L’Assemblée législative de transition (ALT) du Burkina Faso a adopté une révision constitutionnelle concernant l’officialisation des langues nationales. Quelle lecture faites-vous de cette loi ?

J’ai dit ouf, le jour où cette décision d’officialisation des langues nationales est tombée. Tant que nous allons continuer à parler en français, nous serons toujours esclaves de cette France. Pour moi, c’est d’aller rapidement pour la mise en œuvre de l’officialisation des langues nationales.

Pensez-vous que les gens ont peur de s’exprimer dans les langues nationales au risque d’être mal compris ou bien c’est simplement une négligence selon vous ?

Dans mon milieu par exemple, il y a beaucoup de chercheurs qui ont de résultats incroyables. Mais le fait qu’ils ne maîtrisent pas le mooré, qui est ma langue de travail dans les médias, fait que je ne peux pas les recevoir. C’est un problème. Je pense qu’avec l’officialisation des langues, nous allons travailler à montrer aux gens que parler bien le français n’est pas un problème mais il faut maîtriser les langues nationales. Le Burkinabè a un complexe, quand vous arrivez quelque part et que vous ne comprenez pas français, le regard change envers vous. Moi par exemple, si je fais une faute en français, ça ne me gène pas mais en mooré, c’est très grave.

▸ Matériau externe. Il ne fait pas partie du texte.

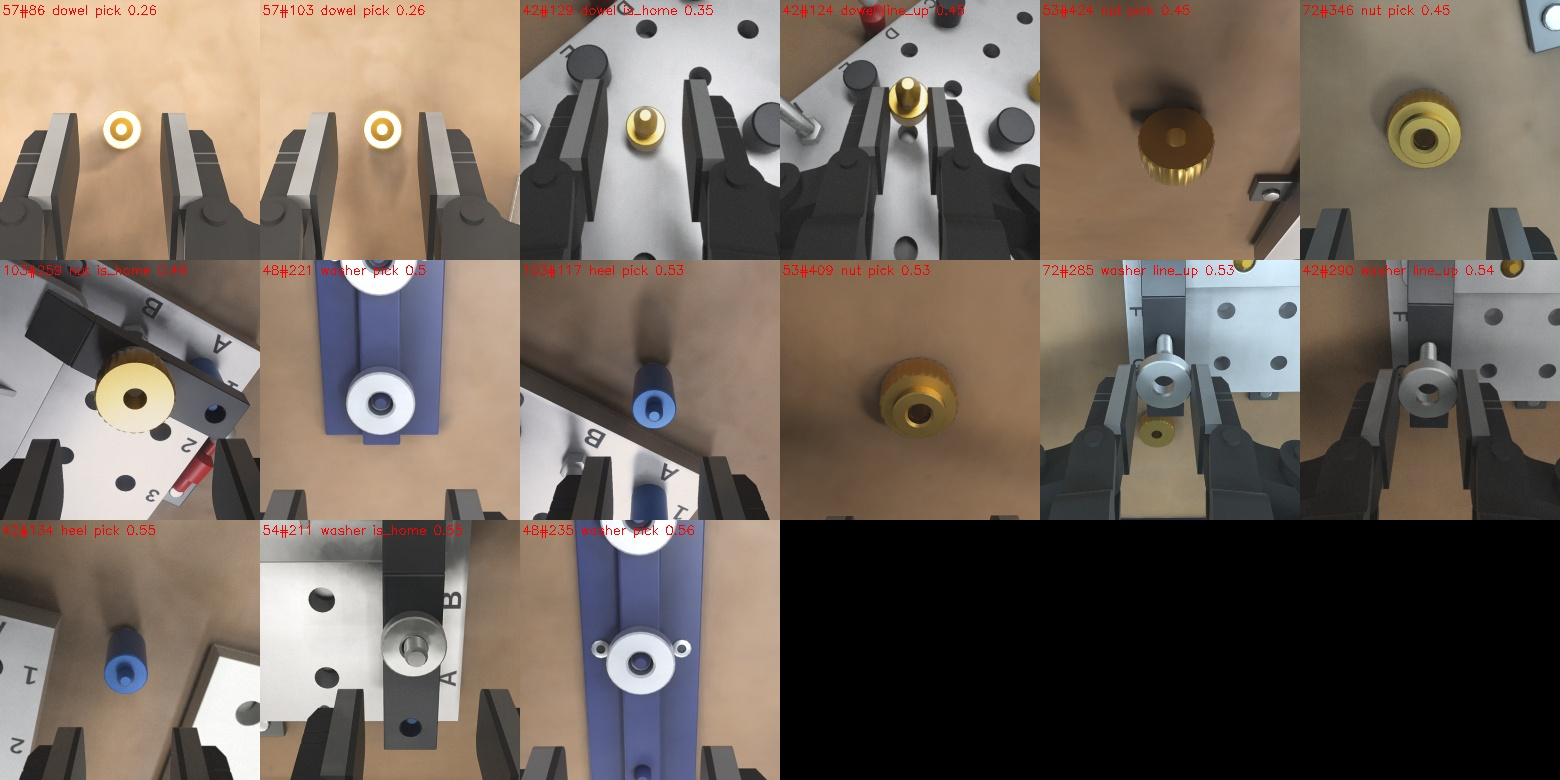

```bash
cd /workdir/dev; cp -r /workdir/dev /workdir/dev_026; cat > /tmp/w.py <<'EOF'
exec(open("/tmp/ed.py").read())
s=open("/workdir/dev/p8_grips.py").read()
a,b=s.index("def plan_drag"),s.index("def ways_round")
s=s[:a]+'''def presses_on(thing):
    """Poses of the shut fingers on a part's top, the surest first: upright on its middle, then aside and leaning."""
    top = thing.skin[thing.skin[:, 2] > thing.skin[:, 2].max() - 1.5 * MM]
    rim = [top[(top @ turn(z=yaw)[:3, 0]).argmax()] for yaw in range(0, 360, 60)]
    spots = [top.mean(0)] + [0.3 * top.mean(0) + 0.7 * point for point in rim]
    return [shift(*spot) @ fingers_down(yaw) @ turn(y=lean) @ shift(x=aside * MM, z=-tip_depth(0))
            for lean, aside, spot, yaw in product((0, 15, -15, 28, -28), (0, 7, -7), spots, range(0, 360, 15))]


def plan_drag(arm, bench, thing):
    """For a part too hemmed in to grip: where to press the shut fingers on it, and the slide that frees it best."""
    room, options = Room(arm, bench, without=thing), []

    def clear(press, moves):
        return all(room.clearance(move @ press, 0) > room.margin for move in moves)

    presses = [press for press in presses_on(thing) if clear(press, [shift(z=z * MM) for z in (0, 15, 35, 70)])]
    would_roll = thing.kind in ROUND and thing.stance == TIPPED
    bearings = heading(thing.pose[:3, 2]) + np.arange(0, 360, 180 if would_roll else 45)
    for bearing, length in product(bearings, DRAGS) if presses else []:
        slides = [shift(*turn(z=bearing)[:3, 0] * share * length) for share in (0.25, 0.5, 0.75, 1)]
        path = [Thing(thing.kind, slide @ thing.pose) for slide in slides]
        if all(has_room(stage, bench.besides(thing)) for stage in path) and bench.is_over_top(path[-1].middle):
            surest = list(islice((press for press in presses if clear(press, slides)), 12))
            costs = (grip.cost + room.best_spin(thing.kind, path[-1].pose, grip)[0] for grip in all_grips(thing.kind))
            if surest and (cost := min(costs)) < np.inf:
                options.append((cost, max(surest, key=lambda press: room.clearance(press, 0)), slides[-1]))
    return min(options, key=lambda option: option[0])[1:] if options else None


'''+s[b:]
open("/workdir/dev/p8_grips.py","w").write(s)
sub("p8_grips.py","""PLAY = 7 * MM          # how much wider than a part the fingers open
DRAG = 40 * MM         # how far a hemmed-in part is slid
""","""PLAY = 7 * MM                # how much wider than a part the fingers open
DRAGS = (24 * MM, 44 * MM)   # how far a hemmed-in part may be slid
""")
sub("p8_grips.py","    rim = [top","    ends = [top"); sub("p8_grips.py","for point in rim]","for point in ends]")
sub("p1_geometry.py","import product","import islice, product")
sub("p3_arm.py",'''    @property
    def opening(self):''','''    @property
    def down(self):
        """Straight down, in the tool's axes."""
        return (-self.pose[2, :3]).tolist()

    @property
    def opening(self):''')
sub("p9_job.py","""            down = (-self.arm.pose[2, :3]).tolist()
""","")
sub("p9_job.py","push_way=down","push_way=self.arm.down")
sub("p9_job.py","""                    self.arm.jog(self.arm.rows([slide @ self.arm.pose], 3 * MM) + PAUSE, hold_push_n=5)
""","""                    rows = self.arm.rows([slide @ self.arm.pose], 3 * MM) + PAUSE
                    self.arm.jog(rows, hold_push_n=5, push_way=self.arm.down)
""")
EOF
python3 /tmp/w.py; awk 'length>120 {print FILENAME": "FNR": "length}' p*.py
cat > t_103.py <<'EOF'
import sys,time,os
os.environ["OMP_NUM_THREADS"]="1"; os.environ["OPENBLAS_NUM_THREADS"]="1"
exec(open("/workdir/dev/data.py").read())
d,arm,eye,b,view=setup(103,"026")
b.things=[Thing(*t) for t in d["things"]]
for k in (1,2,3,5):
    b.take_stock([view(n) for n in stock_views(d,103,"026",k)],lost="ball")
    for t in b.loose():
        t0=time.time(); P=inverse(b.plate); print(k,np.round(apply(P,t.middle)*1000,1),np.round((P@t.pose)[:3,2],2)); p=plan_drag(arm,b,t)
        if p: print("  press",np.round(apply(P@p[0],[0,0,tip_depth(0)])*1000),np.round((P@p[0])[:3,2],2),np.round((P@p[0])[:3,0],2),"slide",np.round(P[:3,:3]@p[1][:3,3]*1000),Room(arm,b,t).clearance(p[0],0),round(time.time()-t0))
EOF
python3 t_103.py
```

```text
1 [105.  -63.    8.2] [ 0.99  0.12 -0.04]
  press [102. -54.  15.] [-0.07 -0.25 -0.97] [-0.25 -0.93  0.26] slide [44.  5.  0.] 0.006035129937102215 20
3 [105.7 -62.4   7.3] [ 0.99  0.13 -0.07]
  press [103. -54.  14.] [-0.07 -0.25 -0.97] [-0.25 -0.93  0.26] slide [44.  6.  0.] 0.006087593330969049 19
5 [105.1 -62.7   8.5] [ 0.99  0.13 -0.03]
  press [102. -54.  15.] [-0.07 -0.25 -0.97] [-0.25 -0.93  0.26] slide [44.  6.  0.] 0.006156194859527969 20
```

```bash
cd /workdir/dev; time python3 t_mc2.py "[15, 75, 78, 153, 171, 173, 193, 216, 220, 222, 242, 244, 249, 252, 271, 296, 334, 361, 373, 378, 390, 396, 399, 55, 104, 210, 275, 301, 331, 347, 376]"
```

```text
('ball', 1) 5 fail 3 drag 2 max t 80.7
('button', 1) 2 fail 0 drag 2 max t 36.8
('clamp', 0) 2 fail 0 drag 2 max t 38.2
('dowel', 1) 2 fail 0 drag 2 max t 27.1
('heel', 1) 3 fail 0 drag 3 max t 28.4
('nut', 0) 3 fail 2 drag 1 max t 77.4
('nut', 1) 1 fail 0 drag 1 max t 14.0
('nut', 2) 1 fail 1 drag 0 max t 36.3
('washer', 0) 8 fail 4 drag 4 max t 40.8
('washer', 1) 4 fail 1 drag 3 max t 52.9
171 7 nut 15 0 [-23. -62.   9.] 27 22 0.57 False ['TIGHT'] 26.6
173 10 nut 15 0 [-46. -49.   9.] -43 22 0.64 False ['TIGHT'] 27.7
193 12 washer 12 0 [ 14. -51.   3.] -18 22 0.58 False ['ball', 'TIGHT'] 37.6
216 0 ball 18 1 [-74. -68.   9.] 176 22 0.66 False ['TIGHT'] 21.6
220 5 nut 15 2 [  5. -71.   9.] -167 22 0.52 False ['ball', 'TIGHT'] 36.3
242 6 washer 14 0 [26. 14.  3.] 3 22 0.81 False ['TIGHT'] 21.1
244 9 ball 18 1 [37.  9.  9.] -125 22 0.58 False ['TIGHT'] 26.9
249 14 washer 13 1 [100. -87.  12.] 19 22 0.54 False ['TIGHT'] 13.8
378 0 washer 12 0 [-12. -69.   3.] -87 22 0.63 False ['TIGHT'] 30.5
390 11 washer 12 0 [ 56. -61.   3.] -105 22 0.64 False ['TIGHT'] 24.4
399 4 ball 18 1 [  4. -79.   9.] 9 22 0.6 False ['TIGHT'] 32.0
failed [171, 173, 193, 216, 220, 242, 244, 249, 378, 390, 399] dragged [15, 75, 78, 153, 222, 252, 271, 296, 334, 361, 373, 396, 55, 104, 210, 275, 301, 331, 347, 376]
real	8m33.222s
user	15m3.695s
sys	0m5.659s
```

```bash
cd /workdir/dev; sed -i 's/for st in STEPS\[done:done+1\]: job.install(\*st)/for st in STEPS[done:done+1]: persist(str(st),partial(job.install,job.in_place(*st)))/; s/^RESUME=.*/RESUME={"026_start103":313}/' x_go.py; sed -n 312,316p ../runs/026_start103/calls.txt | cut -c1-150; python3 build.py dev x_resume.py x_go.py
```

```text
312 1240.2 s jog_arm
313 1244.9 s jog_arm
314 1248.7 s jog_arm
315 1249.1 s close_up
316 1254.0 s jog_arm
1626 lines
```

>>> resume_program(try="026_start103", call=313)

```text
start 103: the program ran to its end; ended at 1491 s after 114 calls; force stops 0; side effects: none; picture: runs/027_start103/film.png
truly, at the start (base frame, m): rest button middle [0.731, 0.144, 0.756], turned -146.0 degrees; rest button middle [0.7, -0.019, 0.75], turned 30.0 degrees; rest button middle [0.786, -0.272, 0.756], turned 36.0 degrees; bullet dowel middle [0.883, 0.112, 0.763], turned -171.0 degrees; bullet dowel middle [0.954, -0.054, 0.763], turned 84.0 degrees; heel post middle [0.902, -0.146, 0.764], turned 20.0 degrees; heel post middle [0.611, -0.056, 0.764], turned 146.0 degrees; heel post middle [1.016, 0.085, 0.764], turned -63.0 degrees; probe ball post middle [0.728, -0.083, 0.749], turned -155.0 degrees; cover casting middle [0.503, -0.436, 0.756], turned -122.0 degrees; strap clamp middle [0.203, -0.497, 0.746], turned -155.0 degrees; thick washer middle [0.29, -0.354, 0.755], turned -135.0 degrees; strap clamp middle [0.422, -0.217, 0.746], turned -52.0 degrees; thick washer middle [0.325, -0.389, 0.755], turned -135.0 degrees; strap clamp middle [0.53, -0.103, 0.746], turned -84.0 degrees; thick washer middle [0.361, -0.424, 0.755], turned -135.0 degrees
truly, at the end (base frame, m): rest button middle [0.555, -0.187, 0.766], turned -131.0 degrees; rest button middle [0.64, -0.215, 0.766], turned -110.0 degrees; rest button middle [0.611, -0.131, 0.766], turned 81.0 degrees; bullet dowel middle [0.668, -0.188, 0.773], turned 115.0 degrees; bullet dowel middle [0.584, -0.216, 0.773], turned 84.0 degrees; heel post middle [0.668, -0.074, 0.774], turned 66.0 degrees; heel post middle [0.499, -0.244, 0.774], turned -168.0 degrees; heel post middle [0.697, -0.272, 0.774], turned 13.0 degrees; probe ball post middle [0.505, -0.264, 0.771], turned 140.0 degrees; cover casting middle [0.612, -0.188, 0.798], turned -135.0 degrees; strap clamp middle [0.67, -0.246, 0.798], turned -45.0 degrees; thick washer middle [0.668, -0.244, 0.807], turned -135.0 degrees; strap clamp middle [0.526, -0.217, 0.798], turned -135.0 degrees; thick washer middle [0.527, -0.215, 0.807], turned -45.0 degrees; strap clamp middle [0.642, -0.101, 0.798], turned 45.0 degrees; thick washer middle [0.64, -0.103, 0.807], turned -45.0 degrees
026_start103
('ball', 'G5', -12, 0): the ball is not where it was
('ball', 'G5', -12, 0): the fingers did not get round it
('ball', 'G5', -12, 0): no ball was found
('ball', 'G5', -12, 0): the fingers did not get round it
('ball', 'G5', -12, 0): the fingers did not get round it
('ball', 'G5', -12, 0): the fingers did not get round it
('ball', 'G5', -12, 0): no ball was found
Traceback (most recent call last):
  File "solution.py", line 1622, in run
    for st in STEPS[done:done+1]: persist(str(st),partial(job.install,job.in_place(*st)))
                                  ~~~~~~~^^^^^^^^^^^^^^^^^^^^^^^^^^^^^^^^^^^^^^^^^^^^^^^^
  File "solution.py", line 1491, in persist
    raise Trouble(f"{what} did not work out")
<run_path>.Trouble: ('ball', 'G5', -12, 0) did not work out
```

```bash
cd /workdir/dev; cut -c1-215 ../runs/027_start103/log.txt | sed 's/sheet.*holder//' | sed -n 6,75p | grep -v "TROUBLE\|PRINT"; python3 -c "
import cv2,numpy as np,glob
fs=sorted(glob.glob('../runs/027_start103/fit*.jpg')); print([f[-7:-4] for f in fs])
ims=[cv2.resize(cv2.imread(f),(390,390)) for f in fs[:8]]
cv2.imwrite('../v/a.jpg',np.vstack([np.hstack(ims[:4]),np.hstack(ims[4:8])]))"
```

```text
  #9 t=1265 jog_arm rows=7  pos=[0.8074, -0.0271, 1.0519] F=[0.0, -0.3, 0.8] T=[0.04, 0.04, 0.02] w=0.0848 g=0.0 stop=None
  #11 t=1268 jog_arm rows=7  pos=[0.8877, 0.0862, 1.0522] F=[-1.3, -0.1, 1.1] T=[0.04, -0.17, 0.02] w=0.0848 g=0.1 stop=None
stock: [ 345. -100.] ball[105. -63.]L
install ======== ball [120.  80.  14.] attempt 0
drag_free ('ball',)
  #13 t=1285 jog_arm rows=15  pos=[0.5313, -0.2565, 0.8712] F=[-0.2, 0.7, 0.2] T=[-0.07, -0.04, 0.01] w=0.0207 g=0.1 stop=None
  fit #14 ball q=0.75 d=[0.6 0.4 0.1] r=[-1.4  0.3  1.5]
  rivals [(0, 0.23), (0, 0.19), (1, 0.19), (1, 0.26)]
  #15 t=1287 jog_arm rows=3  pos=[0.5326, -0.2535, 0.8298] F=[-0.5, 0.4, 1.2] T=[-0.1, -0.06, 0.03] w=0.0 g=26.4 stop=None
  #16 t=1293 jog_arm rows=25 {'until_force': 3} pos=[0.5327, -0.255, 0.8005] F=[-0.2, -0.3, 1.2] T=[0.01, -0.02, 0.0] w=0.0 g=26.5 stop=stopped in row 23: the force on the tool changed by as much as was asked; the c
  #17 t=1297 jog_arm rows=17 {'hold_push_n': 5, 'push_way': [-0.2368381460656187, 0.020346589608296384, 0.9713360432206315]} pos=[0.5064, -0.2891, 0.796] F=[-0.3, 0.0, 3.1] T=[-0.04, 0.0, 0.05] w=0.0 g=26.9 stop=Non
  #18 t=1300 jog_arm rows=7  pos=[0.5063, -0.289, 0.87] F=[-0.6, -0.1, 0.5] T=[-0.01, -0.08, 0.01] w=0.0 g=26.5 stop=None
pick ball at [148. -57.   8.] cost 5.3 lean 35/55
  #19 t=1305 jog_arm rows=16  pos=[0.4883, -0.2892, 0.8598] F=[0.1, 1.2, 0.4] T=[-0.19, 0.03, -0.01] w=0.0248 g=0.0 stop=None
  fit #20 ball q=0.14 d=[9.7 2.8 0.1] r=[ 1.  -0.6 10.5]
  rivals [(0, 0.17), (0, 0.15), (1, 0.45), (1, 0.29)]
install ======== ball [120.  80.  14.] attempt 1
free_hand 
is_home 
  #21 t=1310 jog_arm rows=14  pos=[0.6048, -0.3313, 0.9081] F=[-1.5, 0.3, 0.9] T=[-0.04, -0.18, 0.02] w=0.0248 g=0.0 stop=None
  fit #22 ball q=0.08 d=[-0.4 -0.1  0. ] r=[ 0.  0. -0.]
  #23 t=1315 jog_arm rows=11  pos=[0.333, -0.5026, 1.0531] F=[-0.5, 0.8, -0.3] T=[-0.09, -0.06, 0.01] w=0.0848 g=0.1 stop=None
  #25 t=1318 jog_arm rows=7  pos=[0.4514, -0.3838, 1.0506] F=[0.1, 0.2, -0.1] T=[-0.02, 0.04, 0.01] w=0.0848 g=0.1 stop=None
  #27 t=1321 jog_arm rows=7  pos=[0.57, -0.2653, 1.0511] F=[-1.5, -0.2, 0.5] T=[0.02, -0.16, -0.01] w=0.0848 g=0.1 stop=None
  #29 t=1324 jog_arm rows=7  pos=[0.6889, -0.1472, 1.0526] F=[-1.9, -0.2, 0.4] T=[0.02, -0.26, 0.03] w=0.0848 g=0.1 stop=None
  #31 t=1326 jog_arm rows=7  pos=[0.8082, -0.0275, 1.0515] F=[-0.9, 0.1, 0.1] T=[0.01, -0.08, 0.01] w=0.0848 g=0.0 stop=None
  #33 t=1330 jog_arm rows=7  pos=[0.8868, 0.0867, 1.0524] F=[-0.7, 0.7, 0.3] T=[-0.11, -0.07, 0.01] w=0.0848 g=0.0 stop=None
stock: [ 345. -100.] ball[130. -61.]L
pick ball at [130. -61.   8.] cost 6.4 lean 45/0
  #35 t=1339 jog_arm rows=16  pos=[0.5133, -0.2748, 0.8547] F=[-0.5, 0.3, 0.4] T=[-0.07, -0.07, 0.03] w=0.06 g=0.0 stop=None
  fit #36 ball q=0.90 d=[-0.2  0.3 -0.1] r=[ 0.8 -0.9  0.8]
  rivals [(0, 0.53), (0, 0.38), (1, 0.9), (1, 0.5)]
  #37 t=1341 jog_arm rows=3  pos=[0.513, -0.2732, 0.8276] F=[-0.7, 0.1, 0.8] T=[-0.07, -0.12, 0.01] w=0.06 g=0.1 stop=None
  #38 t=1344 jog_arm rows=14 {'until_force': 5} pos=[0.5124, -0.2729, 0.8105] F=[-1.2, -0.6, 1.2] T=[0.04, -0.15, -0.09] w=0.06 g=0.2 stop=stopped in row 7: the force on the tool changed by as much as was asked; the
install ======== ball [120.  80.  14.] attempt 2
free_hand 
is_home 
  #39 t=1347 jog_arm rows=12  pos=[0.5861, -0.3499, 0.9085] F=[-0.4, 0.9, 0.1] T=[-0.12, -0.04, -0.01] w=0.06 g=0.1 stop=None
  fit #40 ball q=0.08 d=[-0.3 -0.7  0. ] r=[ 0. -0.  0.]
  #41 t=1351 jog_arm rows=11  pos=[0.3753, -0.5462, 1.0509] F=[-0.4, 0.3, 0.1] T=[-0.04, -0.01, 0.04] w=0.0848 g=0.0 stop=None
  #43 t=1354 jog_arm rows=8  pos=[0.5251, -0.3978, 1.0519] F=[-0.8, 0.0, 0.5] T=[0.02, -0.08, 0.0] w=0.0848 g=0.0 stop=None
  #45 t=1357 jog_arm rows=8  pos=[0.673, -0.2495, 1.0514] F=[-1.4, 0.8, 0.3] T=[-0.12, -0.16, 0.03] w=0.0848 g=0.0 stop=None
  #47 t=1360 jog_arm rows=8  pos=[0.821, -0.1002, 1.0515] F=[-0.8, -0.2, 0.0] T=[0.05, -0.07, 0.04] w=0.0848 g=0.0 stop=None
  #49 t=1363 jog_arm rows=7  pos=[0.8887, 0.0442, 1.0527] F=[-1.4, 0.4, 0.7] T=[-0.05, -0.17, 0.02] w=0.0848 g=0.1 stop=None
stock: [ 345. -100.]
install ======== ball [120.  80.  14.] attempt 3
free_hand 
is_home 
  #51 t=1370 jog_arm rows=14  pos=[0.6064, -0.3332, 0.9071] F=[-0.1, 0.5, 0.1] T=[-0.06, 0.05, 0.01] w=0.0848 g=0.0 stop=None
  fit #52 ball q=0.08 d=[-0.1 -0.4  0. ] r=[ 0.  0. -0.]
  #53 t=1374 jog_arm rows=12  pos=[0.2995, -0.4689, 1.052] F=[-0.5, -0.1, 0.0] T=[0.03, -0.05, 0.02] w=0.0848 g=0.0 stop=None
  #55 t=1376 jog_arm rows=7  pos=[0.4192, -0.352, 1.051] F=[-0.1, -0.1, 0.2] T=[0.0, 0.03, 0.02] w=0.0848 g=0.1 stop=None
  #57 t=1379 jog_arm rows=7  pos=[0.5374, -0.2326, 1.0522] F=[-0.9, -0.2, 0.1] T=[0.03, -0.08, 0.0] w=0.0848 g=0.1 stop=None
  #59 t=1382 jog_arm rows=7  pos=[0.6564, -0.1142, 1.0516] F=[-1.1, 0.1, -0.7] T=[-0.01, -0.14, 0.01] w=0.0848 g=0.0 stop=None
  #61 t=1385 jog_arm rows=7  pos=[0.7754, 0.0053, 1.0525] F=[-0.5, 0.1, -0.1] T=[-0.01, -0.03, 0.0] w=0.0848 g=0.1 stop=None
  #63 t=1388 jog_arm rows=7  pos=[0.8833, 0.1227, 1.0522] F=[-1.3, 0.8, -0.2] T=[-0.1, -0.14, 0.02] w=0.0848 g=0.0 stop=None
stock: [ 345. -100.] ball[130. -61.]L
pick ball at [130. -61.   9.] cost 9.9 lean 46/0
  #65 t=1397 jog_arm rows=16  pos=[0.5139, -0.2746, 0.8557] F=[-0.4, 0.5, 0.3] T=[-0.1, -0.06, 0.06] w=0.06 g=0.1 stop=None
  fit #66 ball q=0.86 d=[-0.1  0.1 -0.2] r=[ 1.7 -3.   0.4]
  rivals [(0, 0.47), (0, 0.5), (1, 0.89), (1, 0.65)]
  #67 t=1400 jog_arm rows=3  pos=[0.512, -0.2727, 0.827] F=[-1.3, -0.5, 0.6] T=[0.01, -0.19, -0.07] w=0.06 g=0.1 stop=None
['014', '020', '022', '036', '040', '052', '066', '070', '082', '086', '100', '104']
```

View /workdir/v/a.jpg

Il y a aussi une négligence. Combien de nos intellectuels se sont arrangés pour que leurs enfants ne parlent que français. Quand ils arrivent au village avec leurs enfants, devant ses parents, le père n’a pas souvent honte de dire qu’ils ne comprennent pas mooré, pour parler de ma communauté par exemple. J’ai honte à leur place. C’est un problème. J’aimerai bien faire partie de l’équipe d’officialisation des langues. Parce qu’il faut imposer nos langues à nos compatriotes. Je ne dis pas d’imposer le mooré aux gens, parce que je connais ma communauté aussi. Je pense que tout le monde a compris que chaque langue nationale peut apporter sa contribution au développement de notre pays.